Endangered Fleay's barred frog
We're a team of researchers based around eastern Australia (with collaborators overseas), studying the population dynamics of frogs, impacts of environmental contaminants on frogs, and the infection dynamics of the devastating frog fungal skin disease, chytridiomycosis.
We aim to improve understanding of the factors permitting recovery of frog populations in the face of disease, to assist with global amphibian conservation efforts.
The World Heritage-listed Gondwana Rainforests of south-east QLD and north-east NSW are a local hotspot for amphibians, with > 40 frog species being found here. However, amphibians around the world are in peril – they are the most endangered vertebrate class, suffering a multitude of threats including habitat loss, disease, pollution, climate change, and invasive species. Seven species of Australian frogs have become extinct since the 1970s due to disease alone, three of them in our local region.
Chytridiomycosis is an infectious skin disease of frogs caused by the fungi Batrachochytrium dendrobatidis
(Bd) and B. salamandrivorans (Bsal) (only Bd is currently known to be present in Australia). These
fungal pathogens have been implicated in the decline
or extinction of greater than 200 amphibian species; approximately half those experiencing rapid declines globally. Frog populations around the world are continuing to decline, and some that survived initially
fail to recover to their previous densities.
Chytridiomycosis is an unprecedented threat for amphibians.
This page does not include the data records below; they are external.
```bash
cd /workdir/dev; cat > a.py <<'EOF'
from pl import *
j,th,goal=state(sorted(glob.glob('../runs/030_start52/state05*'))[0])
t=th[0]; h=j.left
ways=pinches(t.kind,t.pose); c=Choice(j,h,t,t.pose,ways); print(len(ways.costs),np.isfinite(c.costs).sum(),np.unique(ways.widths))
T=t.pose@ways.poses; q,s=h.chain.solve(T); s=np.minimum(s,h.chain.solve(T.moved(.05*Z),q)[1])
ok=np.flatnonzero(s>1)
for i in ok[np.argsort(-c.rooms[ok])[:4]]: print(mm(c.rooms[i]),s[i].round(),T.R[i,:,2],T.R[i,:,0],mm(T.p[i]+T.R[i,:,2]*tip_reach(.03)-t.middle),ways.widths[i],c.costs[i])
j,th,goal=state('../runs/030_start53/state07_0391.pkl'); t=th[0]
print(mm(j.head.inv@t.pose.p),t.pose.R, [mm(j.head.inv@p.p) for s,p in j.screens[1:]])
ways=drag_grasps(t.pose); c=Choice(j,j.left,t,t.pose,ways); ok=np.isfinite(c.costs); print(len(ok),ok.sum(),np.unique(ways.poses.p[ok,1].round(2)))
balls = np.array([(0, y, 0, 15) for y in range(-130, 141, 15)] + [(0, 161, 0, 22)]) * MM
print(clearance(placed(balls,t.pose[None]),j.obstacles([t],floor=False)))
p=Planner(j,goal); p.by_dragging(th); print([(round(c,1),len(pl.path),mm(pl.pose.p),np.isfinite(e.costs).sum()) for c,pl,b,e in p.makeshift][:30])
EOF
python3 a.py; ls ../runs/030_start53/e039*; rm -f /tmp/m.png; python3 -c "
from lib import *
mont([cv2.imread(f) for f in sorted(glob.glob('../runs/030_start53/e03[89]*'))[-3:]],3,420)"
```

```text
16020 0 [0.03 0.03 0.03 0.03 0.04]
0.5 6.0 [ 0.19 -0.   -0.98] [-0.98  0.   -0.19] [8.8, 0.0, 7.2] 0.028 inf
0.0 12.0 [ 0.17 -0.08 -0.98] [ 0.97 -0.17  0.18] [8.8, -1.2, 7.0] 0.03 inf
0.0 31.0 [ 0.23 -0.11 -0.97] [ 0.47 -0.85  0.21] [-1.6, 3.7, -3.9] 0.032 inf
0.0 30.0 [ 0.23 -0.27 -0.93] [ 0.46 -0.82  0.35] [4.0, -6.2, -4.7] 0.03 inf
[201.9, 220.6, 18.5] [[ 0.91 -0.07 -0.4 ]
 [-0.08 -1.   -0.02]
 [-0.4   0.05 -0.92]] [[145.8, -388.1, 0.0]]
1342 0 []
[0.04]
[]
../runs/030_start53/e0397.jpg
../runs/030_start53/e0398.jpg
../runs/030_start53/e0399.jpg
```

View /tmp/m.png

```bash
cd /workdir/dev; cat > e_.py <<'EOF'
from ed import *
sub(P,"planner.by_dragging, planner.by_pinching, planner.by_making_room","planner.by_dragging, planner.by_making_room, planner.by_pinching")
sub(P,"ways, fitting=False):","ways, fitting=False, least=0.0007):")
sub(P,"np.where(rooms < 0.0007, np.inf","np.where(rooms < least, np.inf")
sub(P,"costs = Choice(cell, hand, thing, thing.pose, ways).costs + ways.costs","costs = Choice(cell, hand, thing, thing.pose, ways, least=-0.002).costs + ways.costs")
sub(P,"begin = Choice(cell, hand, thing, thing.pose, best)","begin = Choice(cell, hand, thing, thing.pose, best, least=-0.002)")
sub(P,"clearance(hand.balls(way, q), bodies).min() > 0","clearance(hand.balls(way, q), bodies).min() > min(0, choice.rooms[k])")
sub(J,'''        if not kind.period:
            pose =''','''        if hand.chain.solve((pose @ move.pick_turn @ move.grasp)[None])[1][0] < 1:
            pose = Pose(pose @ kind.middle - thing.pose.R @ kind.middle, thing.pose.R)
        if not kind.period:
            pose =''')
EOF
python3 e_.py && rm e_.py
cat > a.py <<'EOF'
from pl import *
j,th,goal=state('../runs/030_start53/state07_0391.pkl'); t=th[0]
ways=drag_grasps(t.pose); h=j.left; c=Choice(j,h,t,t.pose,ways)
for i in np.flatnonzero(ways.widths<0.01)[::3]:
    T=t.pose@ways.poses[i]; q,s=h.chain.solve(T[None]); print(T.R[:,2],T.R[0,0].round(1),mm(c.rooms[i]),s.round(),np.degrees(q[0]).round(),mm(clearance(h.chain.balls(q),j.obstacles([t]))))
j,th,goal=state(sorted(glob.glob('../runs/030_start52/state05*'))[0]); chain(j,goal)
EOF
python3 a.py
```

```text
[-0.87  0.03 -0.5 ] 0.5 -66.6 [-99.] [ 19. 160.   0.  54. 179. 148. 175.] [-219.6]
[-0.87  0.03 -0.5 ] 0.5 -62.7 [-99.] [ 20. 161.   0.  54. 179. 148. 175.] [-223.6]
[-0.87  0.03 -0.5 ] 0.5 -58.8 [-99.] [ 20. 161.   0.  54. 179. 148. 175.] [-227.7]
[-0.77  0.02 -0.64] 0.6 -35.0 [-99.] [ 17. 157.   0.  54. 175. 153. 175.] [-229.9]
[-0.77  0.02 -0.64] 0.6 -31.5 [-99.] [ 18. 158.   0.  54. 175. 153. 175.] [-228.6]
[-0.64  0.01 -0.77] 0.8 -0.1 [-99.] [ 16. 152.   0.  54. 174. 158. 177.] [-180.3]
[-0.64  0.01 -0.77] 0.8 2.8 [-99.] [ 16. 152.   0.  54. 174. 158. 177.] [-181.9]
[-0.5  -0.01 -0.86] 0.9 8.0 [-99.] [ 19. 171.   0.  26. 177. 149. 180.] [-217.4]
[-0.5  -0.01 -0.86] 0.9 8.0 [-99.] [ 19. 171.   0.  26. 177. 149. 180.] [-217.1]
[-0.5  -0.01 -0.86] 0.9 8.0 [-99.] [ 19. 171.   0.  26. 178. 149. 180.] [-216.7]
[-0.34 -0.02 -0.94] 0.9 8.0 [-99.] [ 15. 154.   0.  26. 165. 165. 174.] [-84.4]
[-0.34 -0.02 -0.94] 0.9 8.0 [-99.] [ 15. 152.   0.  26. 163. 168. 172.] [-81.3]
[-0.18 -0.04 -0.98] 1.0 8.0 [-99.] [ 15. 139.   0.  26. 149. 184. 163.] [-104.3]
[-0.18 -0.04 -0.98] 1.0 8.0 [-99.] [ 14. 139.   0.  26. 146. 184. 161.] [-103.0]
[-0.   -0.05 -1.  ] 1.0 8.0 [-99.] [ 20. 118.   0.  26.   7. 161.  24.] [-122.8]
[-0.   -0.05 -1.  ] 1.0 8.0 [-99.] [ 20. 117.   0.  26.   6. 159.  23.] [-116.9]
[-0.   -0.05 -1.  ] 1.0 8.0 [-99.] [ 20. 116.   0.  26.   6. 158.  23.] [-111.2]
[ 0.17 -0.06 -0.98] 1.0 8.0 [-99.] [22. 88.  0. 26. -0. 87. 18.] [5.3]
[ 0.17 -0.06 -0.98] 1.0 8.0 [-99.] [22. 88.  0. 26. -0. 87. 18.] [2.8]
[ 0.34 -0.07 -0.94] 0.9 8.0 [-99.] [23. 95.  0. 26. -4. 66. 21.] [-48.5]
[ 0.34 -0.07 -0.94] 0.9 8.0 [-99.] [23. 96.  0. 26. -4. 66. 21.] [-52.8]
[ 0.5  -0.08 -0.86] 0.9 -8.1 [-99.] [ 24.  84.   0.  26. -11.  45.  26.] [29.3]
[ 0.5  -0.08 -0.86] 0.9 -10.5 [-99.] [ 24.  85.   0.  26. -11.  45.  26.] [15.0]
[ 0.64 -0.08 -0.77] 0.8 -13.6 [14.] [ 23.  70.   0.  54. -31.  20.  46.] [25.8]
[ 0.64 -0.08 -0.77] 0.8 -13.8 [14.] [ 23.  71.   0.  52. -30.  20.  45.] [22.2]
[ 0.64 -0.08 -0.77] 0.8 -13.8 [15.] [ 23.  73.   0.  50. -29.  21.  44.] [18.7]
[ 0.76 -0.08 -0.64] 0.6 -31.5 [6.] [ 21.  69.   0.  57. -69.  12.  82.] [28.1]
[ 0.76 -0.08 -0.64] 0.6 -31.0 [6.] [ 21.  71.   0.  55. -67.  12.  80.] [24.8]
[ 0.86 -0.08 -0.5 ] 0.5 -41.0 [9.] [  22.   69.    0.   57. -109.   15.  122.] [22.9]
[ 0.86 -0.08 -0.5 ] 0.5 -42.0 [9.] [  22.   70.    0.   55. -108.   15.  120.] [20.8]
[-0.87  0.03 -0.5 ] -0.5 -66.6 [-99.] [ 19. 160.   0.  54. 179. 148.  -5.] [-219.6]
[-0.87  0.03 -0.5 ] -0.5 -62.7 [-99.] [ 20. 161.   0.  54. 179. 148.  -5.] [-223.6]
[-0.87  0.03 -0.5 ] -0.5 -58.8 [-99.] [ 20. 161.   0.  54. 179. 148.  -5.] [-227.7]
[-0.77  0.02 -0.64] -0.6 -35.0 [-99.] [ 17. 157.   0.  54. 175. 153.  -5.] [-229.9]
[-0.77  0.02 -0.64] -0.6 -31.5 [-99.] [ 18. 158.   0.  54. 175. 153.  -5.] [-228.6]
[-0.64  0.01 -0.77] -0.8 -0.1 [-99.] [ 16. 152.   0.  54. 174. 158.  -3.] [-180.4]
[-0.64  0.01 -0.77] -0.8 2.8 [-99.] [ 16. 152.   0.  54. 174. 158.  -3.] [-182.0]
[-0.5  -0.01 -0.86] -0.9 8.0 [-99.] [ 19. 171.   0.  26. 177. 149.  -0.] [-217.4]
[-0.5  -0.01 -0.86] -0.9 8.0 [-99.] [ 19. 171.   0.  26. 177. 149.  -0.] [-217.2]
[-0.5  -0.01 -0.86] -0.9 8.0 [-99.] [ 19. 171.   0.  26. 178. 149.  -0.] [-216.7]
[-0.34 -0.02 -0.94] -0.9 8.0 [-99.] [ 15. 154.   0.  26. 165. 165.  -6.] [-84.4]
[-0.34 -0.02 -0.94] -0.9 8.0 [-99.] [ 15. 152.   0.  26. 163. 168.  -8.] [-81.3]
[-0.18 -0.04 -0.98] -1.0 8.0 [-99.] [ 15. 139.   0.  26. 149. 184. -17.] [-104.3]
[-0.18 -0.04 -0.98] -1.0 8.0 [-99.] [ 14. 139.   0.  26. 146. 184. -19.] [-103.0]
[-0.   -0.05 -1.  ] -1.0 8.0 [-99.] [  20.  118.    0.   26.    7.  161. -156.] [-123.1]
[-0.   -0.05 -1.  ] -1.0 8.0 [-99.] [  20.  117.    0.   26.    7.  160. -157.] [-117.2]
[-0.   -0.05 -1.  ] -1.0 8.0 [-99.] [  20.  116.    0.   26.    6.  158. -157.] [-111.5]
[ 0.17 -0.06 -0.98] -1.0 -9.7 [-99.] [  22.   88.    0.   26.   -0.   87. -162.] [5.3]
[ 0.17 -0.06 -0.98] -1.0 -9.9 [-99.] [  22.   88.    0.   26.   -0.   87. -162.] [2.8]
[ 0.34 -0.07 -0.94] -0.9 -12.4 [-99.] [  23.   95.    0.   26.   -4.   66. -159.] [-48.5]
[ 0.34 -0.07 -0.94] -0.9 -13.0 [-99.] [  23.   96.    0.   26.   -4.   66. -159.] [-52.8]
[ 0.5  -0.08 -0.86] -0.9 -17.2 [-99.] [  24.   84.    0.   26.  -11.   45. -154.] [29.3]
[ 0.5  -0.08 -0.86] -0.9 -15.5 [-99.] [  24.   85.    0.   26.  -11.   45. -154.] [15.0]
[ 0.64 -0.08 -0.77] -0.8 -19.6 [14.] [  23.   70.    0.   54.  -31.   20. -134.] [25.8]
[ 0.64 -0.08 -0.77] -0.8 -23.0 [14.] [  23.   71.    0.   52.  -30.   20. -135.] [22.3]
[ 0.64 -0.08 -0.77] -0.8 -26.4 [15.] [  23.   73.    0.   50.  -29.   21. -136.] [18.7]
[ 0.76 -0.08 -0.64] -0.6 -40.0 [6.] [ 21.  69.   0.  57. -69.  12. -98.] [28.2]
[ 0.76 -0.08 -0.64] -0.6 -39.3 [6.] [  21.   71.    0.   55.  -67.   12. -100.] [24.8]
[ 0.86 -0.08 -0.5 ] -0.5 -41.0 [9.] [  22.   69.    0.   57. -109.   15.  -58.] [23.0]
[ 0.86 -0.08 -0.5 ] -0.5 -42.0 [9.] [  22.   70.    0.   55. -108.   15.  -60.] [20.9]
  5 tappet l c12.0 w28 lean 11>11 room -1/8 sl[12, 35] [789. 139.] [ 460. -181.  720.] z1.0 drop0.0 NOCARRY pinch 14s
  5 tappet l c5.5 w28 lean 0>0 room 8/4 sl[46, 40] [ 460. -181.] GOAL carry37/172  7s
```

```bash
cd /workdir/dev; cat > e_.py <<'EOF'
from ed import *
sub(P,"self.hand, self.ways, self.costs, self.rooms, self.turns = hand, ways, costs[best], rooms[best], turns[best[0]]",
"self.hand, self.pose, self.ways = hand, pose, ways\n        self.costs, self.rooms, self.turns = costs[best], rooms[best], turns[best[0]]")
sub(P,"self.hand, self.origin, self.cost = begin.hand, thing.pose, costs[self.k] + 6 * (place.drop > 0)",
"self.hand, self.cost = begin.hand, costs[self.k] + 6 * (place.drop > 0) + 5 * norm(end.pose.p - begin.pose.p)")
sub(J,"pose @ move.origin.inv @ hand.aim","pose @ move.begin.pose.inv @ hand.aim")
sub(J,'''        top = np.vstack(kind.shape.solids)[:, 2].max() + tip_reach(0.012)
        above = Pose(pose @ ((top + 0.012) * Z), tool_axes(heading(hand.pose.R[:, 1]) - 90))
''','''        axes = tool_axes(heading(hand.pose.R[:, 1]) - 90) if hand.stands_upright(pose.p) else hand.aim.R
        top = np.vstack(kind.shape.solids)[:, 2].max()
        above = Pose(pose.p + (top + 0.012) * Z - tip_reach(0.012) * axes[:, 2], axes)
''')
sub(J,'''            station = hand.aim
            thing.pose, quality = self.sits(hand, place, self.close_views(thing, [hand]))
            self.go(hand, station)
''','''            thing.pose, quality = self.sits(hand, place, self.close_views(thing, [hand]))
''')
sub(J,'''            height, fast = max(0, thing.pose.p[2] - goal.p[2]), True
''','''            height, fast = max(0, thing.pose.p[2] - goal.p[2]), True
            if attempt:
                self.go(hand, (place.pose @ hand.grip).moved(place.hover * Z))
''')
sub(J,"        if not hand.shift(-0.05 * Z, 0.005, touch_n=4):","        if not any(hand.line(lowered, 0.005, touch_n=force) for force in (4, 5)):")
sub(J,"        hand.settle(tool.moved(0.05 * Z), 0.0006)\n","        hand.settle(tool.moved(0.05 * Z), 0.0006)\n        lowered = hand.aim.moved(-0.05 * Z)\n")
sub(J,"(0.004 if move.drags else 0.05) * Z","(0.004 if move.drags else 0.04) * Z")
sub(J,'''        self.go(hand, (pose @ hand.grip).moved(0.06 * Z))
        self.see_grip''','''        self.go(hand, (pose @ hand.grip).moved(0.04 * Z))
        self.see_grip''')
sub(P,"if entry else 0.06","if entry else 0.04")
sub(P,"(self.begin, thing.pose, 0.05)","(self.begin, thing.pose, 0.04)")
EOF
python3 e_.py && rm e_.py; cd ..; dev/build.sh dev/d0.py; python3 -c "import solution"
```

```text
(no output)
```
It is unusual among emerging infectious diseases in its ability to drive populations to extinction, and many amphibian species are now only secure in captivity. The disease also increases the risk of extinction from other threatening processes. Abating this crisis is one of the most urgent issues in conservation today.
Eradication of the fungus is impossible, and intensive control through targeted management strategies is essential to help small populations recover. Management techniques are currently limited to preventing spread of the disease, or removing frogs from the wild. While the value of captive breeding and release programs is controversial, they are currently the only effective tool for preventing extinction in declining species. Unfortunately, despite successful captive rearing, the disease is still present in the environment, and frogs still die when they are reintroduced to the wild.